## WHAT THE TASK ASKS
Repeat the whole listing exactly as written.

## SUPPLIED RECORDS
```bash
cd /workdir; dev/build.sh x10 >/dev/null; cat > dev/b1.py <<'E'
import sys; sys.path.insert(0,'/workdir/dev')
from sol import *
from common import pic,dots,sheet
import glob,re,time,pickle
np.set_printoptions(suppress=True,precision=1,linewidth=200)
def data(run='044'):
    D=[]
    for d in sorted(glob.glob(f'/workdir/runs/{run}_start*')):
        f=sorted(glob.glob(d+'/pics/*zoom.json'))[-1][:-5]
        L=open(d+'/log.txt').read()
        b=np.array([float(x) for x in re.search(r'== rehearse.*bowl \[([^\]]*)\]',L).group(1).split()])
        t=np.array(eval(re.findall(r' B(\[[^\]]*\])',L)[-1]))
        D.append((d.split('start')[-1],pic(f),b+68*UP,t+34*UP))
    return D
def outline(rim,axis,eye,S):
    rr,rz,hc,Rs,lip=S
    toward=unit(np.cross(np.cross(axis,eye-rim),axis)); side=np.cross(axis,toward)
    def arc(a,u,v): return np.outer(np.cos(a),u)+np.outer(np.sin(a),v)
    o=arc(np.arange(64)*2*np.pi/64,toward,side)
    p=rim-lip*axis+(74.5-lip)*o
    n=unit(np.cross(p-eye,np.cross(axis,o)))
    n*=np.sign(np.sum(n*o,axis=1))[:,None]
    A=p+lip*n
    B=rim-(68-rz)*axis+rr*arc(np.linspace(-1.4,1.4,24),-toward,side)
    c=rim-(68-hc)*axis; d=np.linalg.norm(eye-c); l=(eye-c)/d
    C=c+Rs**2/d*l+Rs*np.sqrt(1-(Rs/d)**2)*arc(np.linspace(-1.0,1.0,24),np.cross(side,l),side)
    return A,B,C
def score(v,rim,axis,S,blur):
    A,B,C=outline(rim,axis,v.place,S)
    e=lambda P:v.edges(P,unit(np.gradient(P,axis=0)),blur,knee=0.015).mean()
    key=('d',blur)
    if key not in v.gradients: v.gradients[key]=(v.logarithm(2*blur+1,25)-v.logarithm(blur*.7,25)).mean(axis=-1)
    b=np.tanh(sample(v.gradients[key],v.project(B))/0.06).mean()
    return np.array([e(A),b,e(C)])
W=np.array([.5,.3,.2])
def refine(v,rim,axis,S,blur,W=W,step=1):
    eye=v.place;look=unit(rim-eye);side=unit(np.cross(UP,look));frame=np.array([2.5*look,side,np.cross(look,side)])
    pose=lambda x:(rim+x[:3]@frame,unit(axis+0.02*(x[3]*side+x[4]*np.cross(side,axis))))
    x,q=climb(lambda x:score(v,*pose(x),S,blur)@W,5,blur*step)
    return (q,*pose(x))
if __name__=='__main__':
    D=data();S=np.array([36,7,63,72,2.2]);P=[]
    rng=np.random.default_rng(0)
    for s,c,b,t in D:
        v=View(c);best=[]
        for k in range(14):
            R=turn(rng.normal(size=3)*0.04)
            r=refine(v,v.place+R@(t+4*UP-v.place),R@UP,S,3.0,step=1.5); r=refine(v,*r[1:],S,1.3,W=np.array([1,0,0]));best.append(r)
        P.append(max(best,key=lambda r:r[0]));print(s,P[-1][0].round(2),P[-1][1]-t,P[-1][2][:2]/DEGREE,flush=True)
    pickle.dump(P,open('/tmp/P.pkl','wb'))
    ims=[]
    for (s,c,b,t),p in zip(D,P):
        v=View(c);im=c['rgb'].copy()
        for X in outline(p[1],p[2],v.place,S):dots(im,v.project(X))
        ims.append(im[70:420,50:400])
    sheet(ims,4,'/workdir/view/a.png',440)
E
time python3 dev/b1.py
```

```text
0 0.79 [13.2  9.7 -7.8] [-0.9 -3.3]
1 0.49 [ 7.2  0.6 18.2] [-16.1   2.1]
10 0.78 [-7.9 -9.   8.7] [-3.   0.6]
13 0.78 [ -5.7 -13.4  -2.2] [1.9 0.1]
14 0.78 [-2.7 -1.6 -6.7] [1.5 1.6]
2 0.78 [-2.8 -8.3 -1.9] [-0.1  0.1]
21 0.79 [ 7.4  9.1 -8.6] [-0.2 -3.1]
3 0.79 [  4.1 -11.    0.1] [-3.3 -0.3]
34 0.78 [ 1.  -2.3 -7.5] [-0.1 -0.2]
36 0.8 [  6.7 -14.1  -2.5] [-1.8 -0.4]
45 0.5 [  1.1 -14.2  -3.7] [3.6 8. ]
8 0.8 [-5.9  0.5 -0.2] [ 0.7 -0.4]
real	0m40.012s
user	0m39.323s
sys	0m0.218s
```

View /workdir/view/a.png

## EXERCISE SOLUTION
```bash
cd /workdir; dev/build.sh x10 >/dev/null; cat > dev/b1.py <<'E'
import sys; sys.path.insert(0,'/workdir/dev')
from sol import *
from common import pic,dots,sheet
import glob,re,time,pickle
np.set_printoptions(suppress=True,precision=1,linewidth=200)
def data(run='044'):
    D=[]
    for d in sorted(glob.glob(f'/workdir/runs/{run}_start*')):
        f=sorted(glob.glob(d+'/pics/*zoom.json'))[-1][:-5]
        L=open(d+'/log.txt').read()
        b=np.array([float(x) for x in re.search(r'== rehearse.*bowl \[([^\]]*)\]',L).group(1).split()])
        t=np.array(eval(re.findall(r' B(\[[^\]]*\])',L)[-1]))
        D.append((d.split('start')[-1],pic(f),b+68*UP,t+34*UP))
    return D
def outline(rim,axis,eye,S):
    rr,rz,hc,Rs,lip=S
    toward=unit(np.cross(np.cross(axis,eye-rim),axis)); side=np.cross(axis,toward)
    def arc(a,u,v): return np.outer(np.cos(a),u)+np.outer(np.sin(a),v)
    o=arc(np.arange(64)*2*np.pi/64,toward,side)
    p=rim-lip*axis+(74.5-lip)*o
    n=unit(np.cross(p-eye,np.cross(axis,o)))
    n*=np.sign(np.sum(n*o,axis=1))[:,None]
    A=p+lip*n
    B=rim-(68-rz)*axis+rr*arc(np.linspace(-1.4,1.4,24),-toward,side)
    c=rim-(68-hc)*axis; d=np.linalg.norm(eye-c); l=(eye-c)/d
    C=c+Rs**2/d*l+Rs*np.sqrt(1-(Rs/d)**2)*arc(np.linspace(-1.0,1.0,24),np.cross(side,l),side)
    return A,B,C
def score(v,rim,axis,S,blur):
    A,B,C=outline(rim,axis,v.place,S)
    e=lambda P:v.edges(P,unit(np.gradient(P,axis=0)),blur,knee=0.015).mean()
    key=('d',blur)
    if key not in v.gradients: v.gradients[key]=(v.logarithm(2*blur+1,25)-v.logarithm(blur*.7,25)).mean(axis=-1)
    b=np.tanh(sample(v.gradients[key],v.project(B))/0.06).mean()
    return np.array([e(A),b,e(C)])
W=np.array([.5,.3,.2])
def refine(v,rim,axis,S,blur,W=W,step=1):
    eye=v.place;look=unit(rim-eye);side=unit(np.cross(UP,look));frame=np.array([2.5*look,side,np.cross(look,side)])
    pose=lambda x:(rim+x[:3]@frame,unit(axis+0.02*(x[3]*side+x[4]*np.cross(side,axis))))
    x,q=climb(lambda x:score(v,*pose(x),S,blur)@W,5,blur*step)
    return (q,*pose(x))
if __name__=='__main__':
    D=data();S=np.array([36,7,63,72,2.2]);P=[]
    rng=np.random.default_rng(0)
    for s,c,b,t in D:
        v=View(c);best=[]
        for k in range(14):
            R=turn(rng.normal(size=3)*0.04)
            r=refine(v,v.place+R@(t+4*UP-v.place),R@UP,S,3.0,step=1.5); r=refine(v,*r[1:],S,1.3,W=np.array([1,0,0]));best.append(r)
        P.append(max(best,key=lambda r:r[0]));print(s,P[-1][0].round(2),P[-1][1]-t,P[-1][2][:2]/DEGREE,flush=True)
    pickle.dump(P,open('/tmp/P.pkl','wb'))
    ims=[]
    for (s,c,b,t),p in zip(D,P):
        v=View(c);im=c['rgb'].copy()
        for X in outline(p[1],p[2],v.place,S):dots(im,v.project(X))
        ims.append(im[70:420,50:400])
    sheet(ims,4,'/workdir/view/a.png',440)
E
time python3 dev/b1.py
```

```text
0 0.79 [13.2  9.7 -7.8] [-0.9 -3.3]
1 0.49 [ 7.2  0.6 18.2] [-16.1   2.1]
10 0.78 [-7.9 -9.   8.7] [-3.   0.6]
13 0.78 [ -5.7 -13.4  -2.2] [1.9 0.1]
14 0.78 [-2.7 -1.6 -6.7] [1.5 1.6]
2 0.78 [-2.8 -8.3 -1.9] [-0.1  0.1]
21 0.79 [ 7.4  9.1 -8.6] [-0.2 -3.1]
3 0.79 [  4.1 -11.    0.1] [-3.3 -0.3]
34 0.78 [ 1.  -2.3 -7.5] [-0.1 -0.2]
36 0.8 [  6.7 -14.1  -2.5] [-1.8 -0.4]
45 0.5 [  1.1 -14.2  -3.7] [3.6 8. ]
8 0.8 [-5.9  0.5 -0.2] [ 0.7 -0.4]
real	0m40.012s
user	0m39.323s
sys	0m0.218s
```

View /workdir/view/a.png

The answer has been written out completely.